Bahkan rumor yang beredar soal match fixing, tidak hanya tim yang dikalahkan yang mendapat uang suap tetapi juga tim pemenang. Hanya duit yang diterima memang lebih kecil. Jadi, tak sekadar diketahui hasil akhirnya tetapi siapa juara sudah diputuskan. Entahlah karena itu tak beda dengan percakapan di warung kopi. 

Yang jelas, para pelaku pengaturan skor itu sama sekali tidak tertarik melakukan pembinaan sepak bola. Tidak hanya pelatih tim liga, mereka yang sudah susah-payah membina anak-anak sejak SSB pun harus menghadapi kenyataan, bakat anak yang diasahnya bisa hilang hanya karena pengaturan skor.

Titik Cerah

Sudah sedemikian parahkah problem pengaturan skor atau suap di sepak bola naisonal? Namun saat Presiden Joko Widodo sudah menginstruksikan agar kepolisian membersihkan pengaturan skor sampai tuntas, ini berarti bakal ada titik cerah perbaikan sepak bola nasional. Presiden tidak hanya menginstruksikan tetapi juga mengapresiasi kinerja Satgas Antimafia Bola.
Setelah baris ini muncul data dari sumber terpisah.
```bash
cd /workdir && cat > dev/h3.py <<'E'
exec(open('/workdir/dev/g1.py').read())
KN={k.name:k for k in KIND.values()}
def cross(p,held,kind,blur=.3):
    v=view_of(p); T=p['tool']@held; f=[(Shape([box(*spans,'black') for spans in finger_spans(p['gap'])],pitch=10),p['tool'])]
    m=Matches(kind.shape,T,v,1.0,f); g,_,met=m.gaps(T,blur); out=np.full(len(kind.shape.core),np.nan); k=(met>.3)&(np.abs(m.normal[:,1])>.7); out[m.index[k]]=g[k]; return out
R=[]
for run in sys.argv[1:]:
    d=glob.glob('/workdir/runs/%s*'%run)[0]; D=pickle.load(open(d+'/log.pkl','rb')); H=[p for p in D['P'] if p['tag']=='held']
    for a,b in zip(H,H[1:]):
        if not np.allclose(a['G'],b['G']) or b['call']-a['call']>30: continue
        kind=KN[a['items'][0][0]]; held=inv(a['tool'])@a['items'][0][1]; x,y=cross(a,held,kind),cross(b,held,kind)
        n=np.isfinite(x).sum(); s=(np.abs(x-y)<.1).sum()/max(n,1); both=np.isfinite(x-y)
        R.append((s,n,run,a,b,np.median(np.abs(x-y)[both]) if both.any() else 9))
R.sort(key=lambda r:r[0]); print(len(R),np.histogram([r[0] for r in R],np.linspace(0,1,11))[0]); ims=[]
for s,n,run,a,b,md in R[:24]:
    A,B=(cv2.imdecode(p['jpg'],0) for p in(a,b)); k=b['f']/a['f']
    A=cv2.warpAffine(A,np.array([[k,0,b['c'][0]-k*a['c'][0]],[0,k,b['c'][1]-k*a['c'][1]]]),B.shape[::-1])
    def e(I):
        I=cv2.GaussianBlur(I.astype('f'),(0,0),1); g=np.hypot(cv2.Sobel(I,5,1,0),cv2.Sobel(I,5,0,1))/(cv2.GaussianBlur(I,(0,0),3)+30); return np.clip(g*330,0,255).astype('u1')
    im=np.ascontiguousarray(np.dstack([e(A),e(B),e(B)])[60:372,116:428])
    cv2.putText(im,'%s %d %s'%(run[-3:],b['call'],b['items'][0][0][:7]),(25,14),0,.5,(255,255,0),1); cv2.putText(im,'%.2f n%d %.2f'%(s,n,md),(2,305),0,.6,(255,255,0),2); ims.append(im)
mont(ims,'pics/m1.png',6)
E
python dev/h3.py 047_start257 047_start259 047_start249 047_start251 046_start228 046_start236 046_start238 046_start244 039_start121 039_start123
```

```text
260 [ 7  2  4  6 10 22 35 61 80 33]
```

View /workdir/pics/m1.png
“Itu sudah menjadi kewenangan Polri menyelesaikannya. Jadi, saya berharap diselesaikan sampai tuntas agar sepak bola kita benar-benar bersih,” kata Jokowi di Jakarta, Jumat (22/2/2019) kemarin.

Presiden tentu merasakan kekecewaan suporter yang sudah dilanda euforia karena tim meraih titel juara atau memenangkan pertandingan. Ternyata, keberhasilan menjadi juara sudah diatur oleh oknum yang tidak bertanggung.

“Jadi, yang juara juga harus betul-betul juara. Agar jangan sampai kita sudah terlanjur ‘wah’ (dengan prestasi tim yang juara).  Wah juara, juara, tapi ternyata? Ternyata banyak pengaturan skor. Itu yang saya kira dituntaskan. Semua harus sampai rampung,” kata Presiden menegaskan.

Instruksi Presiden dikuatkan oleh pernyataan Maruar Sirait dalam sebuah acara di televisi. Anggota Dewan Pembina PSSI itu menyampaikan perintah Presiden agar kasus pengaturan skor di sepak bola harus diusut tuntas. 

“Pengaturan skor ini harus diusut sampai tuntas. Saya sudah bertemu dan bertanya pada Presiden soal sikapnya terhadap PSSI. Pak Jokowi bilang, habisi!” ujar dia.

Langkah kepolisian dalam mengusut pemberantasan memang tidak main-main. Siapa mengira kepolisian mampu menciduk Johar Lin Eng, anggota komite eksekutif (exco) PSSI sekaligus tokoh sepak bola terkenal dari Semarang. JLE diamankan terkait kasus pengaturan skor. Tak berhenti di situ, Satgas Antimafia Bola juga menangkap Dwi Irianto, anggota Komite Disiplin PSSI yang populer dengan sebutan Mbah Putih.

Satgas Anti Mafia Bola sendri menetapkan 15 tersangka. Termasuk Plt Ketua umum Joko Driyono. Hanya untuk saat ini, Jokdri, sapaan Joko Driyono, menjadi tersangka perusakan barang bukti dugaan pengaturan skor. Dia menjadi aktor intelektual aksi di bekas kantor PT Liga Indonesia itu.

Menariknya, Satgas sudah menerima 500 laporan sepanjang dua bulan terakhir.  Ini menunjukkan masyarakat sudah gerah dengan aksi pengaturan skor di sepak bola. Dan, laporan-laporan itu sebagian telah ditindaklanjuti oleh kepolisian.